Jeremy entornó los ojos y apretó la mandíbula. Cuando volvió a hablar, lo hizo con voz calmada.
—¿Quién te ha contado todo eso?
—Nadie —respondí, sorprendida de que aquélla fuese su primera pregunta. Una pequeña parte de mí había esperado unas palabritas de agradecimiento por haber identificado a la mujer que había tratado de asesinarlo.
—¿Ni siquiera tu amigo el gordo de recepción?
—¿Asa? —¿Y a él qué le importaba Asa?—. No.

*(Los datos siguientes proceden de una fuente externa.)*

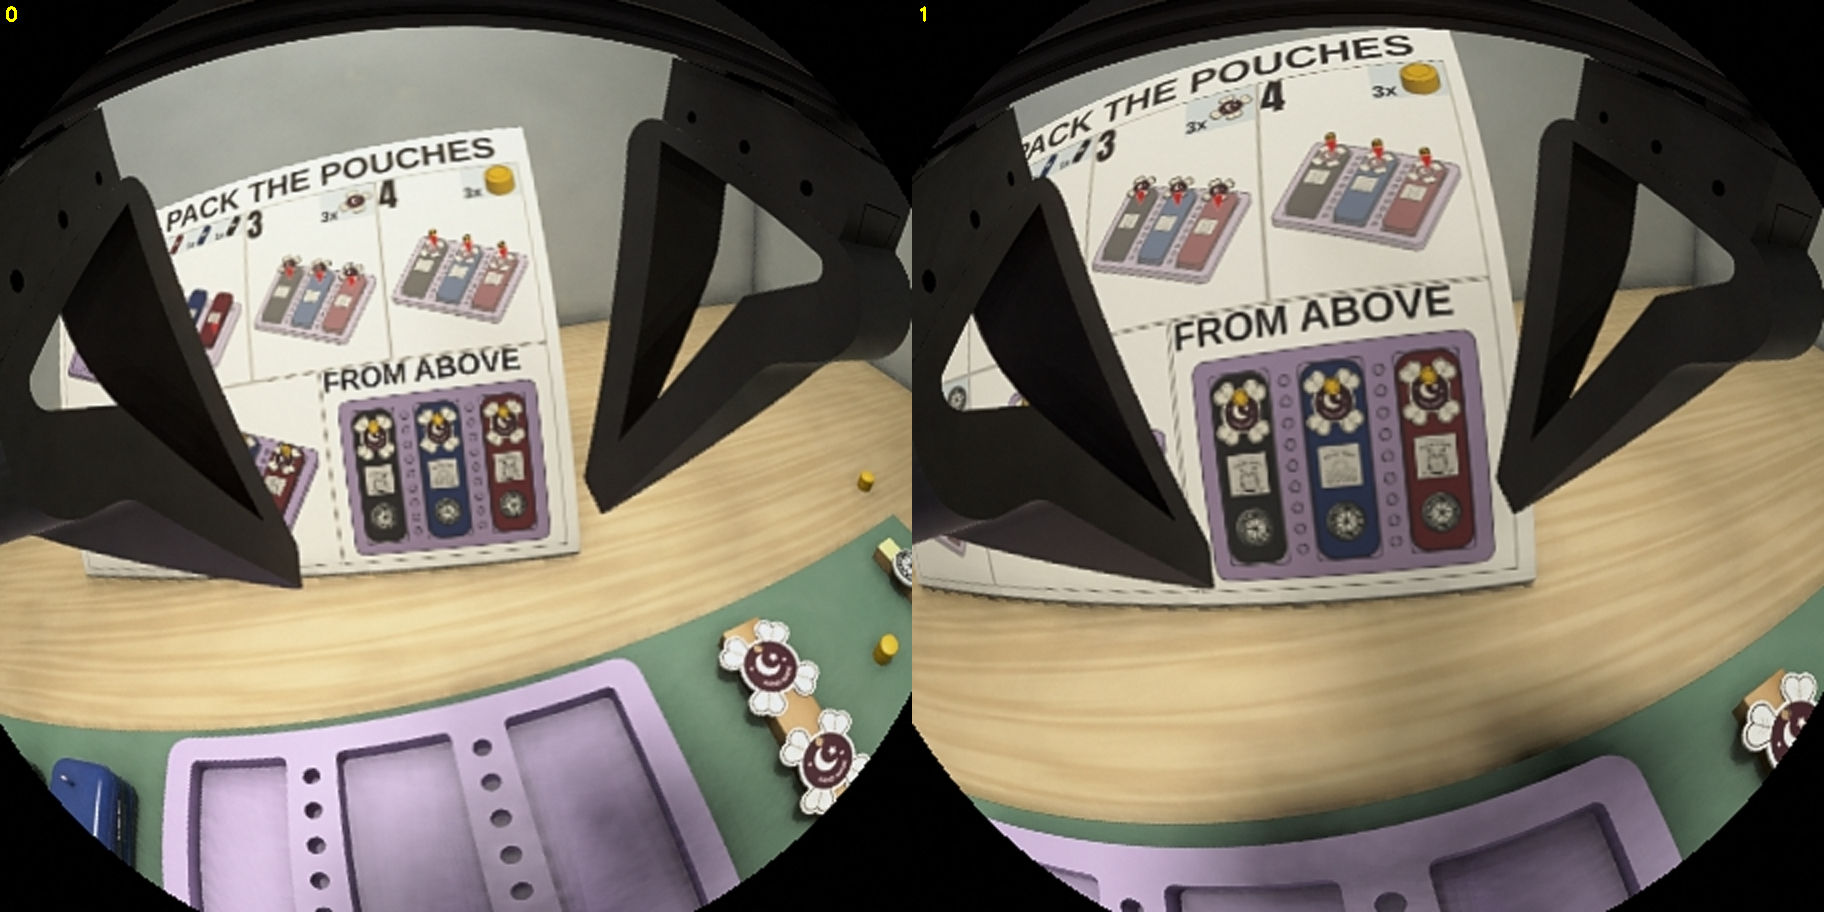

Jeremy cerró los puños como si estuviera preparándose para pegarme. Los abrió y luego se acercó lo bastante para que pudiera sentir su aliento rancio y desabrido en la cara.
—¿Para quién trabajas?
Esta vez ni siquiera me encogí, lo que creo que fue todo un progreso.
—Trabajo para tu tío.
—No te creo.
—Me la suda lo que creas.
Con toda delicadeza, me cogió por el cuello mandarín del vestido. Era el gesto más violento que jamás se hubiera dirigido hacia mí, o al menos tanto como la vez en que me apuntaron con una pistola durante veinte segundos en el peor momento de la antigua etapa profesional de Roxana Boureau.